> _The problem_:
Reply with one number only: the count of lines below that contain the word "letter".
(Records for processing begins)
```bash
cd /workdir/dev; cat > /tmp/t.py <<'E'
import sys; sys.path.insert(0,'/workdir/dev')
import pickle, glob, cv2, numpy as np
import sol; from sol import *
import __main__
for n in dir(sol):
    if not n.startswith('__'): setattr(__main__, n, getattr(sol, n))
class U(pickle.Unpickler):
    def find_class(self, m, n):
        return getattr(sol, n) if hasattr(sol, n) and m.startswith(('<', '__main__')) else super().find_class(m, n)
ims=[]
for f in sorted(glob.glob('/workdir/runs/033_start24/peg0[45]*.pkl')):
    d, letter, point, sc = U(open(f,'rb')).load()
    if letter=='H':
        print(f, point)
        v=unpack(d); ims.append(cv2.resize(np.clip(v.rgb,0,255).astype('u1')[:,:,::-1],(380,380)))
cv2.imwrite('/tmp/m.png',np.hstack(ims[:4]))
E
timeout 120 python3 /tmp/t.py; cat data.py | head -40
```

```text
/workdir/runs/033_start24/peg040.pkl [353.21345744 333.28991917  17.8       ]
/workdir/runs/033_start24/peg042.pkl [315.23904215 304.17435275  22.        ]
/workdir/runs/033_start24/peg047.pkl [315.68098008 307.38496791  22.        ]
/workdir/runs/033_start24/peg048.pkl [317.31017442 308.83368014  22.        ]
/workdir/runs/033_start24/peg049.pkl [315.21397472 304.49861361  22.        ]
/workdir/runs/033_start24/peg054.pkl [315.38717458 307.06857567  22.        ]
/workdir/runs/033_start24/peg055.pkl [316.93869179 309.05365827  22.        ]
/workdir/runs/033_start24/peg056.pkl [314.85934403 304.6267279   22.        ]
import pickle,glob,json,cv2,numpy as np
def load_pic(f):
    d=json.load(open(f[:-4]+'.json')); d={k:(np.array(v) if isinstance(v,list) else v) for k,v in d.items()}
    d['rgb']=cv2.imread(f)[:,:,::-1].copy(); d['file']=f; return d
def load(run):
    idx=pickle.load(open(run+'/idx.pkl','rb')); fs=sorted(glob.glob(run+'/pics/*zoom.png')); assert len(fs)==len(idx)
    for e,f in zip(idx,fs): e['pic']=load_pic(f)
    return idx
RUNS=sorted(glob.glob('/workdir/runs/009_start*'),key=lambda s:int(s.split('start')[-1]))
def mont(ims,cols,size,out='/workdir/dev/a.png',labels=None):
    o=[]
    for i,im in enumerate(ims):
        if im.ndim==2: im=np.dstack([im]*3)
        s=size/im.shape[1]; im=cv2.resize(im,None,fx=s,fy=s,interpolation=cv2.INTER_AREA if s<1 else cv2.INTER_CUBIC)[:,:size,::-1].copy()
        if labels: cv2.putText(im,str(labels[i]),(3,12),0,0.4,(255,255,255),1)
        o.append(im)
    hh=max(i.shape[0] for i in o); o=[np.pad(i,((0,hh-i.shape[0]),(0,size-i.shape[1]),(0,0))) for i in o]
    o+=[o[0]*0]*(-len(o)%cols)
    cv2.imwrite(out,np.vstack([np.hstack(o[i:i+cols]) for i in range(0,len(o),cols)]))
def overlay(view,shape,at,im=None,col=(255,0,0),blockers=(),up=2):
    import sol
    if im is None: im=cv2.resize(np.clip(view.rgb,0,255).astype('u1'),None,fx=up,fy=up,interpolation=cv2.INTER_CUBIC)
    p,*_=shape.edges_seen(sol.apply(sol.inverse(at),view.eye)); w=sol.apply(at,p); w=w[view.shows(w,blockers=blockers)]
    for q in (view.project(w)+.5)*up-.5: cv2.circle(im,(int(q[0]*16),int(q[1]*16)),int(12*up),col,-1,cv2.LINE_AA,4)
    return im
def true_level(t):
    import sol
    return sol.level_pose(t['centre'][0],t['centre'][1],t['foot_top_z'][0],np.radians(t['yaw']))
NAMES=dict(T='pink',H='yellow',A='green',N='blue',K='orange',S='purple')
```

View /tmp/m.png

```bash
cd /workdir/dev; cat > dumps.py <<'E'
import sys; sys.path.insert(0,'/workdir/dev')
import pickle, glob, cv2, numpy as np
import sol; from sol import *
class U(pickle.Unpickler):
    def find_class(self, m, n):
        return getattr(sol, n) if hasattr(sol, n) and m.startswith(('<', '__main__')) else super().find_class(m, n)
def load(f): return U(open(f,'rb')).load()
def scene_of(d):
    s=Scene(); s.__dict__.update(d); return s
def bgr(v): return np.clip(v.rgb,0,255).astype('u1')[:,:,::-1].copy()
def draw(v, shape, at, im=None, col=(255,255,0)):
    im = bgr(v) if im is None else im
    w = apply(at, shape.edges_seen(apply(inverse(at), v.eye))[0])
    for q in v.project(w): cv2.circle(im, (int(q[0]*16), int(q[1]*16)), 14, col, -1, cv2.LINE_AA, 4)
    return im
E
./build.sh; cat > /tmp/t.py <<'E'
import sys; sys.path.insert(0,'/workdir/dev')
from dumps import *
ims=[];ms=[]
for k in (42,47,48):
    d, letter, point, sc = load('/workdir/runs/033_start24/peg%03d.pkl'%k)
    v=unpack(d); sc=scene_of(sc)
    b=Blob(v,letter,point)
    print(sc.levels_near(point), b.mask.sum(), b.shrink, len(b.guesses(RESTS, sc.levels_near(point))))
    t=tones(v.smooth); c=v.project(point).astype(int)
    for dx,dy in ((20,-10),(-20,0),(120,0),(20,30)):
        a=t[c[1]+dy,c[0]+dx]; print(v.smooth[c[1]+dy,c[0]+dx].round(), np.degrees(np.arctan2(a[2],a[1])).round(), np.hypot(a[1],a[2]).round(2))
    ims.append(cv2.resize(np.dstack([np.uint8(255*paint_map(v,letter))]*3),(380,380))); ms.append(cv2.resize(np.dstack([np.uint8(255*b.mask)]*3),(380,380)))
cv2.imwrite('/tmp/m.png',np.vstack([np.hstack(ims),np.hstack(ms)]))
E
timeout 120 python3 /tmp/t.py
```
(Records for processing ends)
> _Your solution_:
5